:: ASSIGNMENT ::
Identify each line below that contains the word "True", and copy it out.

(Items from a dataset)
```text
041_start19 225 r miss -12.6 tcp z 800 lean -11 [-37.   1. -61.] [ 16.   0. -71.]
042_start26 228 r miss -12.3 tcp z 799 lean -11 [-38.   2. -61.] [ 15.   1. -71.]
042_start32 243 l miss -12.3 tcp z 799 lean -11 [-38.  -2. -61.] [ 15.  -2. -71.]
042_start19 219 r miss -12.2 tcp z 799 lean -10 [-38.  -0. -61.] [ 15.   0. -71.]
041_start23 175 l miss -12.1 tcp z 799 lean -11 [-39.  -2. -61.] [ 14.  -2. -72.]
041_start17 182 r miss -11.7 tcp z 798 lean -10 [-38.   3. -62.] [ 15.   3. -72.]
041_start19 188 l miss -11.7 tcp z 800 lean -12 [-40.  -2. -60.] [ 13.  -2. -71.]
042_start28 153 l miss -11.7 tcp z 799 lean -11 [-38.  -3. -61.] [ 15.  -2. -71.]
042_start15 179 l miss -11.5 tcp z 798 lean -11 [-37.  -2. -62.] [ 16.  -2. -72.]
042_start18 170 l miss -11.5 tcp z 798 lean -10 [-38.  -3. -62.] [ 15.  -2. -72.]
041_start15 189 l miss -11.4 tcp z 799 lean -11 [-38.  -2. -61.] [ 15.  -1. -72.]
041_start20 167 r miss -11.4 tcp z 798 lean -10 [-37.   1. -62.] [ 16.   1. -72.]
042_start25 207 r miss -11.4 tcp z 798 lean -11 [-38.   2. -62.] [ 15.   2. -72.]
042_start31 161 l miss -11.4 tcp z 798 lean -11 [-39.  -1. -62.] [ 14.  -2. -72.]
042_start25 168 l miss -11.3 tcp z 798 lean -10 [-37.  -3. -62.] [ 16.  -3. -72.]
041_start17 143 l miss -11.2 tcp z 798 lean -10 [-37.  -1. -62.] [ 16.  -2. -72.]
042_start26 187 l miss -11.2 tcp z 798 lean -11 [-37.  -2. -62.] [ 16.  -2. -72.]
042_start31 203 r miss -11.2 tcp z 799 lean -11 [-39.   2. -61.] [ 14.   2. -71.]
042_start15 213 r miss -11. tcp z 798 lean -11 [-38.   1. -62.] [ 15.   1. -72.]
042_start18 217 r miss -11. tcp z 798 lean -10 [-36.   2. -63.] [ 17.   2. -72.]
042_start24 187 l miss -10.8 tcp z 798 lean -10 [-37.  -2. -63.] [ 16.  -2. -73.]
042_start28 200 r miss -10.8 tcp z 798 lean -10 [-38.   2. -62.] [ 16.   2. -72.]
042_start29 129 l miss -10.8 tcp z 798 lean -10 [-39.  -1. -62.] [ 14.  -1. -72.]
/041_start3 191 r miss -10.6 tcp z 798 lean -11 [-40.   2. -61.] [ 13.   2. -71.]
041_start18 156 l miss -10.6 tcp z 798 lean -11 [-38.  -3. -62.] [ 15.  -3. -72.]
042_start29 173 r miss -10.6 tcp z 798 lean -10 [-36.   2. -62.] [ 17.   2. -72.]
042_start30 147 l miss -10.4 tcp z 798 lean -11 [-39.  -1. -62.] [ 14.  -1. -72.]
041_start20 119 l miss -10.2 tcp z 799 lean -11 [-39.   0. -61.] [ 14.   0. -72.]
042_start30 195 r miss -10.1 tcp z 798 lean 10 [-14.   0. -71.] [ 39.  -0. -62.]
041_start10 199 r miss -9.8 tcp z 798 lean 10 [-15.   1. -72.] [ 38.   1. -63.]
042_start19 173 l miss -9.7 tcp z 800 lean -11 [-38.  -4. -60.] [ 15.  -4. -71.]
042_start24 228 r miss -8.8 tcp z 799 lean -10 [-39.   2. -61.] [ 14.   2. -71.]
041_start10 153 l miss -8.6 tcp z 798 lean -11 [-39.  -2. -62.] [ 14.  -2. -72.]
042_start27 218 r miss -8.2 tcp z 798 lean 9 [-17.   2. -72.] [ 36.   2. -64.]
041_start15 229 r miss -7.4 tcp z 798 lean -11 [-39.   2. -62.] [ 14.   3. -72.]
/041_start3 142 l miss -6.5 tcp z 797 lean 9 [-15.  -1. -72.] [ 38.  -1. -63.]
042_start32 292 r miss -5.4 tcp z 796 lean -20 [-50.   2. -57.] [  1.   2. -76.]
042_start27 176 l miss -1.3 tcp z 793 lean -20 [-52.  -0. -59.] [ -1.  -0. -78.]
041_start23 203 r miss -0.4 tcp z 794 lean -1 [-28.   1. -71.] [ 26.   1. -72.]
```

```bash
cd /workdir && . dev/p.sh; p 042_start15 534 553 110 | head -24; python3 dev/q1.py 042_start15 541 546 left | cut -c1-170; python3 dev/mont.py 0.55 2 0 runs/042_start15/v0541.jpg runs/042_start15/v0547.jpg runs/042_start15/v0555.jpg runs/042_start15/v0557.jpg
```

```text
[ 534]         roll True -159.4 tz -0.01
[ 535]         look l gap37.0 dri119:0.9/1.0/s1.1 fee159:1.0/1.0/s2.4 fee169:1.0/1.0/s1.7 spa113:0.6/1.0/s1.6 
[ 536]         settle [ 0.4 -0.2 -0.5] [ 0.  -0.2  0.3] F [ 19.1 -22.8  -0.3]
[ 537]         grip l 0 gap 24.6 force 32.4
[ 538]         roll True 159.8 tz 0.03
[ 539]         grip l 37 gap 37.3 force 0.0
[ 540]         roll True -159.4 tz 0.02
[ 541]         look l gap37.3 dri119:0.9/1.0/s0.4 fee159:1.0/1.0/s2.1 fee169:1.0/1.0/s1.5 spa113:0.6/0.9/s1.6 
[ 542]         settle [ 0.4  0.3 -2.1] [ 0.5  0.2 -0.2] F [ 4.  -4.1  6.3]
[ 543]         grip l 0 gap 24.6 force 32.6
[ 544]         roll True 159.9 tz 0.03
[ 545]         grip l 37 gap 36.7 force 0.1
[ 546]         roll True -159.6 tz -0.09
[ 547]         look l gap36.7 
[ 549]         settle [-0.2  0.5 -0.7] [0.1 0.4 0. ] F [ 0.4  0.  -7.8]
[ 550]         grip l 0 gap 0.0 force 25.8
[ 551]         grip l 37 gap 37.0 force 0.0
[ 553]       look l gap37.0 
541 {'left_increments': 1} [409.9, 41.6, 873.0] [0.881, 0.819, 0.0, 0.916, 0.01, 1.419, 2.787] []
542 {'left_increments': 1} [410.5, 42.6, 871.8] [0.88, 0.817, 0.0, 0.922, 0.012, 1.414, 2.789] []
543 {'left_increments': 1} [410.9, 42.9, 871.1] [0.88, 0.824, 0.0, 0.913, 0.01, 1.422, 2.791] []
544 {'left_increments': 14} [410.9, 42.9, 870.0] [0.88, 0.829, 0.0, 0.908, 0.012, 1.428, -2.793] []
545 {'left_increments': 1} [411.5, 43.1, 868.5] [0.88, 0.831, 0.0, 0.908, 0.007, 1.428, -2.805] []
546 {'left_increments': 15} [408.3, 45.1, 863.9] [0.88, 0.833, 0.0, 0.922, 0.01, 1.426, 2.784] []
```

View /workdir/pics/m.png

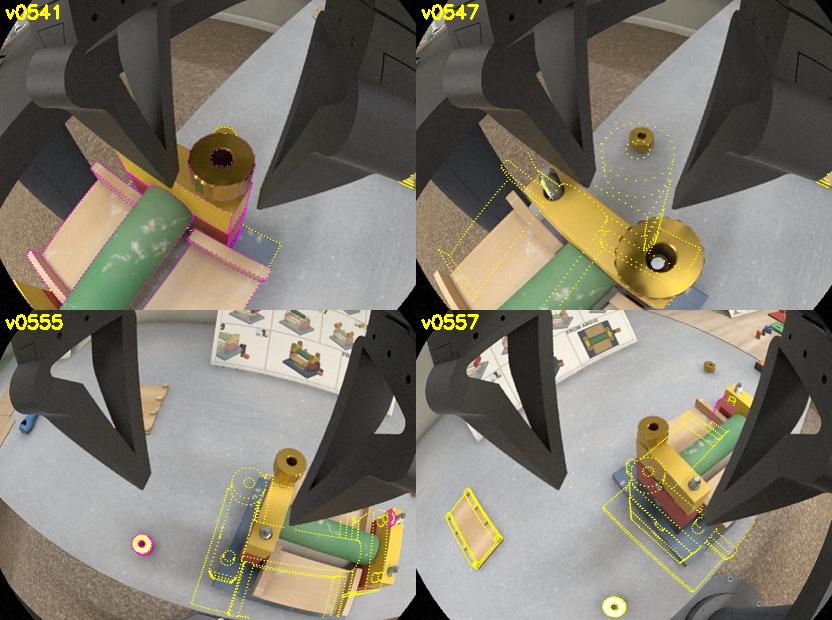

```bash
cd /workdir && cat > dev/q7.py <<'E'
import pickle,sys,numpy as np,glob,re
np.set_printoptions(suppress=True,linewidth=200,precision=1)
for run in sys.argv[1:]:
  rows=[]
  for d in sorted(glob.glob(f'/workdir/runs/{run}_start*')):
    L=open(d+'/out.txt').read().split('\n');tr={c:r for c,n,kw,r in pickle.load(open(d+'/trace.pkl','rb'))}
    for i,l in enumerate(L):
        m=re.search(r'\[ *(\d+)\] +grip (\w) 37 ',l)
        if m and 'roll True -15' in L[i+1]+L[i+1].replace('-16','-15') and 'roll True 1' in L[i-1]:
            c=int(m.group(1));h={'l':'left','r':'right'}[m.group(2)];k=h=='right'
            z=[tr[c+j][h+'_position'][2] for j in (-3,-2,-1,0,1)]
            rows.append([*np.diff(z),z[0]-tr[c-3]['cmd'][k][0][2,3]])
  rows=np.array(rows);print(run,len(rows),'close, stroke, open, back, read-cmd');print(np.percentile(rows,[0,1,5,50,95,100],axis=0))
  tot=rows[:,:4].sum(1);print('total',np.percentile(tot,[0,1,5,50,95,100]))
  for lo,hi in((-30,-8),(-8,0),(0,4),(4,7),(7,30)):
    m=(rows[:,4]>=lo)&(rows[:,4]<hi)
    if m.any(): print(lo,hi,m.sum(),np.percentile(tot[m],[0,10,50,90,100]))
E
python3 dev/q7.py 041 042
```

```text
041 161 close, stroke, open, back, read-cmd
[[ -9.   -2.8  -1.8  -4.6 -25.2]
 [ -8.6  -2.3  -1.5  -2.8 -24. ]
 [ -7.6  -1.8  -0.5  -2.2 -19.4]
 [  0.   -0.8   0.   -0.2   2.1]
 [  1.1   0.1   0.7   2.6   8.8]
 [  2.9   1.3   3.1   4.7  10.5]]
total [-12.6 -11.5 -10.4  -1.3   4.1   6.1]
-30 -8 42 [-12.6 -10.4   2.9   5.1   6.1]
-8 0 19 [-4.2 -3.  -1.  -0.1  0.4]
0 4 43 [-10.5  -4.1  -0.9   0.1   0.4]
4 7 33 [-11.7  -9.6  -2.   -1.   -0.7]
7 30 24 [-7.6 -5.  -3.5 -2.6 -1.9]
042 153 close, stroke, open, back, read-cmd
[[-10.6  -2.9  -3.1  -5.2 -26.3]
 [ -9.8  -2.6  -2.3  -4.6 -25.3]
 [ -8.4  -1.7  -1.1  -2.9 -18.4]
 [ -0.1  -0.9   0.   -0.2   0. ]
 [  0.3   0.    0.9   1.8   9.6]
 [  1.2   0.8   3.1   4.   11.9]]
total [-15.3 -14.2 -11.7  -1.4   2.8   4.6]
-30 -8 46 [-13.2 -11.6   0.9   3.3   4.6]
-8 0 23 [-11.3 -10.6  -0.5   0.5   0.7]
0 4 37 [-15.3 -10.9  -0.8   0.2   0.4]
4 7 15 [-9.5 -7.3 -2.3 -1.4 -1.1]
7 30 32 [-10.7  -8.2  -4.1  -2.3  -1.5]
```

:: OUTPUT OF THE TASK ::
[ 534]         roll True -159.4 tz -0.01
[ 538]         roll True 159.8 tz 0.03
[ 540]         roll True -159.4 tz 0.02
[ 544]         roll True 159.9 tz 0.03
[ 546]         roll True -159.6 tz -0.09
np.set_printoptions(suppress=True,linewidth=200,precision=1)
        if m and 'roll True -15' in L[i+1]+L[i+1].replace('-16','-15') and 'roll True 1' in L[i-1]:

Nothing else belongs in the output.